Clubfoot describes a condition where a child’s foot has developed abnormally. It’s a fairly common condition that can be corrected if treated promptly.
When your baby has clubfoot, one or both of their feet will be turned inwards at the ankle. The condition can range in severity from a gentle curve, to more severe cases where the feet curl upward.
Diagnosing and Treating Clubfoot
Clubfoot develops in the womb, making it difficult for orthopedic pediatricians to diagnose it or its severity when it first arises. Typically, a baby will be examined for signs of clubfoot and diagnosed at birth.
It’s critically important that treatment for clubfoot begin as soon as possible in a child’s life. Because a baby’s body is still highly flexible and growing at an accelerated rate, clubfoot treatments can work well in infancy.
There are two main types of treatments available for clubfoot in pediatric orthopedics, the Ponseti method and surgery.

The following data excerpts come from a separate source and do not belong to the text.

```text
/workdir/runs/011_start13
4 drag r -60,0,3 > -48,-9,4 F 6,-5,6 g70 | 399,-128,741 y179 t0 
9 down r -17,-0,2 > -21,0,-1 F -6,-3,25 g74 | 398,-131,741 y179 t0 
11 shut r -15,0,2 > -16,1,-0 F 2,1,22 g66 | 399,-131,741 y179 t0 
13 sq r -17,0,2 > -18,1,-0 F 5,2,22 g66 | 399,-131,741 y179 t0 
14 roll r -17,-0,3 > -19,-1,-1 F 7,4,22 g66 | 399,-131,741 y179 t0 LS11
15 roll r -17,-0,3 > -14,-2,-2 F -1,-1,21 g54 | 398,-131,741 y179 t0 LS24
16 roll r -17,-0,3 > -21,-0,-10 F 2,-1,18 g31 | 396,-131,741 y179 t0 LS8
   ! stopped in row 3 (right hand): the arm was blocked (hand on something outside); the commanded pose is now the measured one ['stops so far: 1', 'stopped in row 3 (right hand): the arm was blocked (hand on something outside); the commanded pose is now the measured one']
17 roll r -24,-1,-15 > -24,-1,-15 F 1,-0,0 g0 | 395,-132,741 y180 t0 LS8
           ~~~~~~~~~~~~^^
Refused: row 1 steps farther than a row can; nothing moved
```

Treatment involves stretching and bracing the legs so they grow in a more natural position. During weekly sessions, the child’s legs are stretched and manipulated into the correct position, then kept in place with a cast. This process is repeated weekly until the foot’s position is improved, typically between 6 to 8 weeks.
Because clubfoot has a tendency of recurring, babies undergoing Ponseti treatment also must brace their legs into the correct position for up to three years afterward.
Sometimes clubfoot cannot be fully corrected with stretching, or it reappears despite other treatments. In these cases, surgery may be needed to adjust the tendons and ligaments in the foot and ankle.